Observing the data taken over 2019 is a great example of year round averages, due to 2020 being subject to worldwide lockdowns and thus reduced levels of pollution because of the covid-19 pandemic. Although the drop in air pollution was indeed a great occurrence as a side effect of a bad situation, it is not truly indicative of how Toronto’s air quality would be under more normal circumstances, hence why 2019 will be looked at.

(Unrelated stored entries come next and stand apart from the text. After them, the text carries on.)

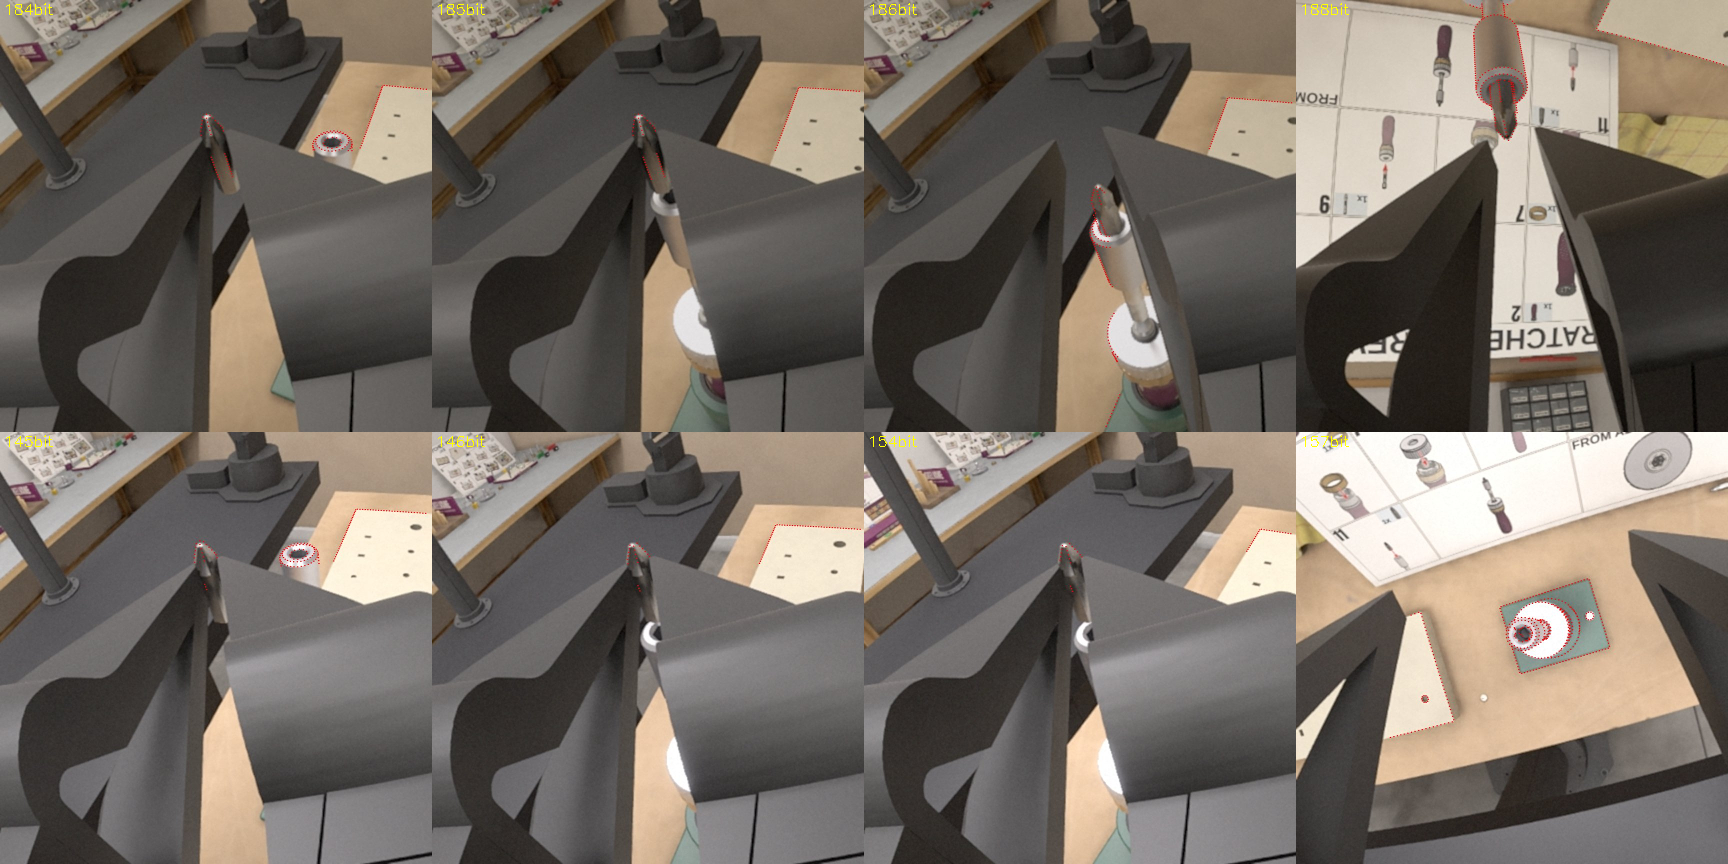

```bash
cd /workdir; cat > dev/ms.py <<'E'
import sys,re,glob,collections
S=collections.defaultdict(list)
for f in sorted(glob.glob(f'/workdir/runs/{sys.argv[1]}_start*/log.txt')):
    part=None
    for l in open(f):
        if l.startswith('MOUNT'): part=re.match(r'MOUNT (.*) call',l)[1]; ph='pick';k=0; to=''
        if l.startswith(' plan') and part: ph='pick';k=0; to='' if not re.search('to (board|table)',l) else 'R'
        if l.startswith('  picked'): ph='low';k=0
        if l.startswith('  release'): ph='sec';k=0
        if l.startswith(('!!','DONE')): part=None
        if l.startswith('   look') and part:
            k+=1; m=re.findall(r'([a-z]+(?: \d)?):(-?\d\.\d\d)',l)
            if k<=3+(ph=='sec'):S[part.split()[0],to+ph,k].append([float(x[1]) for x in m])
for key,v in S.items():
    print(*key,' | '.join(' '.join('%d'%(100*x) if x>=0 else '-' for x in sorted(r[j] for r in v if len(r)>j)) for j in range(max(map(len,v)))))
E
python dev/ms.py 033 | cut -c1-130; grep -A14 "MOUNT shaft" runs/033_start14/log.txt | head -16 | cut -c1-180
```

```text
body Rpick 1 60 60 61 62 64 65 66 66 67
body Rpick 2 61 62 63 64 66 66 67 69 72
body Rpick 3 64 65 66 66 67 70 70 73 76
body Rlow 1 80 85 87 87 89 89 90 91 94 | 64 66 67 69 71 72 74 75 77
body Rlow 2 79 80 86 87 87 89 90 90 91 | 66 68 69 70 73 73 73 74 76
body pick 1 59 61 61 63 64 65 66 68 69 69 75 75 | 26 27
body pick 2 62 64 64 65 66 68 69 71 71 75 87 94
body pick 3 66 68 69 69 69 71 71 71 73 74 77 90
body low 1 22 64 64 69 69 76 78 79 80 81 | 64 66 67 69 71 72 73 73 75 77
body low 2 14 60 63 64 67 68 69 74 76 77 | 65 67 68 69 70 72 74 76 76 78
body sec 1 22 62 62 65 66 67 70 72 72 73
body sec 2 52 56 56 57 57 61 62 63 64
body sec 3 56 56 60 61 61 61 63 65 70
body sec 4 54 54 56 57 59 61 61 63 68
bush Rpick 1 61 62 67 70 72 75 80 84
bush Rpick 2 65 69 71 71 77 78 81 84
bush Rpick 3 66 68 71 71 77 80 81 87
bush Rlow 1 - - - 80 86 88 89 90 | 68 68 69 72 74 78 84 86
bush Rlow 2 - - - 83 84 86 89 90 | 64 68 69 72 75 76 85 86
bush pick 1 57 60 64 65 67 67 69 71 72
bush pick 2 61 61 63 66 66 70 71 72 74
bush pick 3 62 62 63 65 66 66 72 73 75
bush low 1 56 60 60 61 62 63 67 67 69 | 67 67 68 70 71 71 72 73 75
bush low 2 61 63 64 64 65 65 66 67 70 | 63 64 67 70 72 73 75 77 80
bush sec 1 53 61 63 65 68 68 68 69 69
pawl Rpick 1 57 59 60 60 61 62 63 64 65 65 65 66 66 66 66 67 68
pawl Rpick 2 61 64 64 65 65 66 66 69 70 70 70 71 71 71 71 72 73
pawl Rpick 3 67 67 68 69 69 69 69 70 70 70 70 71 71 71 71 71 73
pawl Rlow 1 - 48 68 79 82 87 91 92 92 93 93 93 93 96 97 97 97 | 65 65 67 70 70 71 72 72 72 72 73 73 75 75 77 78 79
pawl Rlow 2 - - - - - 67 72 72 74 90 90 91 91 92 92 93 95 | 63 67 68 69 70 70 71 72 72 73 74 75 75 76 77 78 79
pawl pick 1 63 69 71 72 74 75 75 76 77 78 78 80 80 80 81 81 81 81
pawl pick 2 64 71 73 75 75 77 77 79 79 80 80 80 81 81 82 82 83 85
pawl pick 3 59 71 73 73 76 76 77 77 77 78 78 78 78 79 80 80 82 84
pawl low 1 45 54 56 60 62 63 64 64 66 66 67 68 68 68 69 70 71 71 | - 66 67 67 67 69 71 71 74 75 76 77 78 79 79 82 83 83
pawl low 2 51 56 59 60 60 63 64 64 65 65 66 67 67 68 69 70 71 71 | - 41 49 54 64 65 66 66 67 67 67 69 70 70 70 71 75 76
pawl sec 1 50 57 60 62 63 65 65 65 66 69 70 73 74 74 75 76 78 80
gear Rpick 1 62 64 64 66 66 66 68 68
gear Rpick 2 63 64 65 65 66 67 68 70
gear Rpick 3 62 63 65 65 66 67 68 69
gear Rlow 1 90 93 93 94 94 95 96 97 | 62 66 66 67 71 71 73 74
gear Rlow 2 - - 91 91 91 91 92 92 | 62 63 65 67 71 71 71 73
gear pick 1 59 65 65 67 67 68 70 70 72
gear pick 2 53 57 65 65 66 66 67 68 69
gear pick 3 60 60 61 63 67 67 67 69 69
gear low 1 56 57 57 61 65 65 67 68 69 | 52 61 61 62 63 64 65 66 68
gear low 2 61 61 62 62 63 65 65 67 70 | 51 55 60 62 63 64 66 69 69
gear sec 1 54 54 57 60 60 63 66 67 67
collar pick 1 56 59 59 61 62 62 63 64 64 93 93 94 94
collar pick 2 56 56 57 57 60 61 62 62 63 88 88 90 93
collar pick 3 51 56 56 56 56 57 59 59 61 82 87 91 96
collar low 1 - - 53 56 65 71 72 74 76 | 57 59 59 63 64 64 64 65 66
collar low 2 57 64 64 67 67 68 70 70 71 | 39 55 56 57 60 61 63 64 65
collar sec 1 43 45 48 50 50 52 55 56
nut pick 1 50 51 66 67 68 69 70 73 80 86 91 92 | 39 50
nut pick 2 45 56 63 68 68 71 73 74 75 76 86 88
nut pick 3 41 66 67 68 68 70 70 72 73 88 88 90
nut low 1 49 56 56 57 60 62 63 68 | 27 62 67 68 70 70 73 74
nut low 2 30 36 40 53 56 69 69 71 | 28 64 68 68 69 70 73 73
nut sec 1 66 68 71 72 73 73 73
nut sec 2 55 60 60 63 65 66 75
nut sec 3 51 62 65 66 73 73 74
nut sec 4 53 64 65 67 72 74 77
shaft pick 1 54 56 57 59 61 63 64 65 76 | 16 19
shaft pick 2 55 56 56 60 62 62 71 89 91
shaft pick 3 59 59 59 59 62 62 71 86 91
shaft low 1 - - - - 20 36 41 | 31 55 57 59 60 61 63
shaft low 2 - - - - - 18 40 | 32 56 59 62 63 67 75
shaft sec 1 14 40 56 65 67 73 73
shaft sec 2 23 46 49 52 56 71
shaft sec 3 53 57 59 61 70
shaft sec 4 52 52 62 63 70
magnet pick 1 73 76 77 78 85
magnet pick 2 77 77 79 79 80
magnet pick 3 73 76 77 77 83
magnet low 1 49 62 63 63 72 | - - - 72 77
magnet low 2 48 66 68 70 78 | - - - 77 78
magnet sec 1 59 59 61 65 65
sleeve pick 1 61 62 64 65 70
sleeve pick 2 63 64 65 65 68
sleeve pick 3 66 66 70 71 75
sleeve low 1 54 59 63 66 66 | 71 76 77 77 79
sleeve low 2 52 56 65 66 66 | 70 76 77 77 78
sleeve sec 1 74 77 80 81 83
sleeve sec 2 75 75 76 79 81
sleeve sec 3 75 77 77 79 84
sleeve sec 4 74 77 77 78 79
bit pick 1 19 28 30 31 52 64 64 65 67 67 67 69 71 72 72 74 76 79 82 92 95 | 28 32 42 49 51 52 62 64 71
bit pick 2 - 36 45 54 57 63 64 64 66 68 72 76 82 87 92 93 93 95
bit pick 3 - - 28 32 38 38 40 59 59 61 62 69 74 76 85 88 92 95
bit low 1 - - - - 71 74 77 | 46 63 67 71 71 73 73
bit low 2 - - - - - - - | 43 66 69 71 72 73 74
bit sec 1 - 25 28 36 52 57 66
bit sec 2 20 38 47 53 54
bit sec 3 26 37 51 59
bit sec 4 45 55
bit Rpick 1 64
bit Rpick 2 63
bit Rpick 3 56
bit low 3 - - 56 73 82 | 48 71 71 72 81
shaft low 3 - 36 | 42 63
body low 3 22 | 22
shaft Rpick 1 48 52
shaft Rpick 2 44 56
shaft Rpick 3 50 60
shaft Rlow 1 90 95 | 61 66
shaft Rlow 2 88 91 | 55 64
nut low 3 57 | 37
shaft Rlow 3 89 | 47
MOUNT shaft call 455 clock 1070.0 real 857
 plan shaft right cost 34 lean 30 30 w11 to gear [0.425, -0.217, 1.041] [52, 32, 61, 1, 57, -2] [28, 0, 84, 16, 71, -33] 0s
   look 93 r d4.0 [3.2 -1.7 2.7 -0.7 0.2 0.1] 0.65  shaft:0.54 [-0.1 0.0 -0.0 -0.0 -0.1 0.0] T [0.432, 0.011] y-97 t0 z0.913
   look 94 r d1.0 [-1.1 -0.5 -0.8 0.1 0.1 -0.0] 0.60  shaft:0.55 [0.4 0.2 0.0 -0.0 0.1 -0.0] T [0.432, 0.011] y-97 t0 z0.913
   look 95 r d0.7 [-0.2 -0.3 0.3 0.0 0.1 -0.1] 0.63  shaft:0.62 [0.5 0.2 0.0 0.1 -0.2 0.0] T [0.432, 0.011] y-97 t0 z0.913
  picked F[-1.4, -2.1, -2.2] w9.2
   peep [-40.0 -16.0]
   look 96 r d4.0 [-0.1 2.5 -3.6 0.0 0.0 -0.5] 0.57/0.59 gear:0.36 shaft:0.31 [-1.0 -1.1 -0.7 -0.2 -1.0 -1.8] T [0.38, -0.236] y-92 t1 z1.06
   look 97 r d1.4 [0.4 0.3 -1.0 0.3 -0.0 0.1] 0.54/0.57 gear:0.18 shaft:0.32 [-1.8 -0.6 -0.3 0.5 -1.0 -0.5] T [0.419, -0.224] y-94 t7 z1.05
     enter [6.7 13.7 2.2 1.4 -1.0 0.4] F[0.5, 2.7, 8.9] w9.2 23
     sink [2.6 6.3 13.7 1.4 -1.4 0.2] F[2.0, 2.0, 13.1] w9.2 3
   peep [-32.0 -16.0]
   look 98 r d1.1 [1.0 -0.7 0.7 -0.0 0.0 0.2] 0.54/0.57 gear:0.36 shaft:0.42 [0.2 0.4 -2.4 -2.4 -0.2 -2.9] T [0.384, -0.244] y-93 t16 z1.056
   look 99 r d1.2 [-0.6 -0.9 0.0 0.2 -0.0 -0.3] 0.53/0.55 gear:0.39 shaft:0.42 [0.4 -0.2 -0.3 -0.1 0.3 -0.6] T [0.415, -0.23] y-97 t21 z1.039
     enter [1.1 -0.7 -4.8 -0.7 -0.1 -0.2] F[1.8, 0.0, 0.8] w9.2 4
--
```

As such, the months that stood out over 2019 that had the worst quality of air were somewhat sporadic, with the very beginning, middle and end of the year all showing months that had elevated levels of pollution, with the most prominent one being in the first quadrant of the year. Whilst 11 months out of all twelve fell into the WHO's target goal of 10 μg/m³ or less, there was one month to break out of this, which was February that came in with a sizeable reading of 17.2 μg/m³, putting it much further up into the ‘moderate’ pollution bracket, which requires a PM2.5 reading of 12.1 to 35.4 μg/m³ to be classed as such.
This reading is nearly three times that of some of the lower PM2.5 readings, and was followed fairly closely with other more polluted months such as March, July, November and December, which all came in with readings of 9.5 μg/m³, 8.9 μg/m³, 8.5 μg/m³ and 8.8 μg/m³ respectively, showing poorer levels of air quality but not quite matching the worst month of February, with its excessively high jump in pollution levels.
In contrast to the previous question, the months that saw the best levels of air quality and lowest PM2.5 readings were placed sporadically between April to October, with some fluctuations occurring but generally being when the air quality was lower and more stable.
From August through to October is when some of the better readings came in, with PM2.5 levels of 6.3 μg/m³, 6.1 μg/m³ and 5.4 μg/m³ all being recorded respectively, making October the cleanest month out of the entire year.
With much of its pollution stemming from sources such as vehicle emissions, alongside factories and industrials areas, the pollutants would have a certain standardization to them. For vehicles, the main offending culprits are nitrogen dioxide (NO2) and sulfur dioxide (SO2), both of which can cause significant harm to people’s respiratory system as well as interfere with the environment.
Other such toxic materials and compounds coming from industrial areas would be a wide range of ones, with black carbon being a prominent material released from the combustion of fossil fuels, along with polycyclic aromatic hydrocarbons, dioxins and furans, as well as volatile organic compounds (VOC's), some of which include benzene, toluene, xylene and formaldehyde.
Whilst these are all harmful to human health, especially when respired over long periods of time, it of note that in cities such as Toronto where the air remains extremely clean for most of the year, a lot of the damage done to health can be location and lifestyle based, with those who live near areas of heavy traffic or industry being the most at risk, as well as commuters themselves who do not take the proper precautionary measures to keep themselves safe from inhaling the aforementioned pollutants.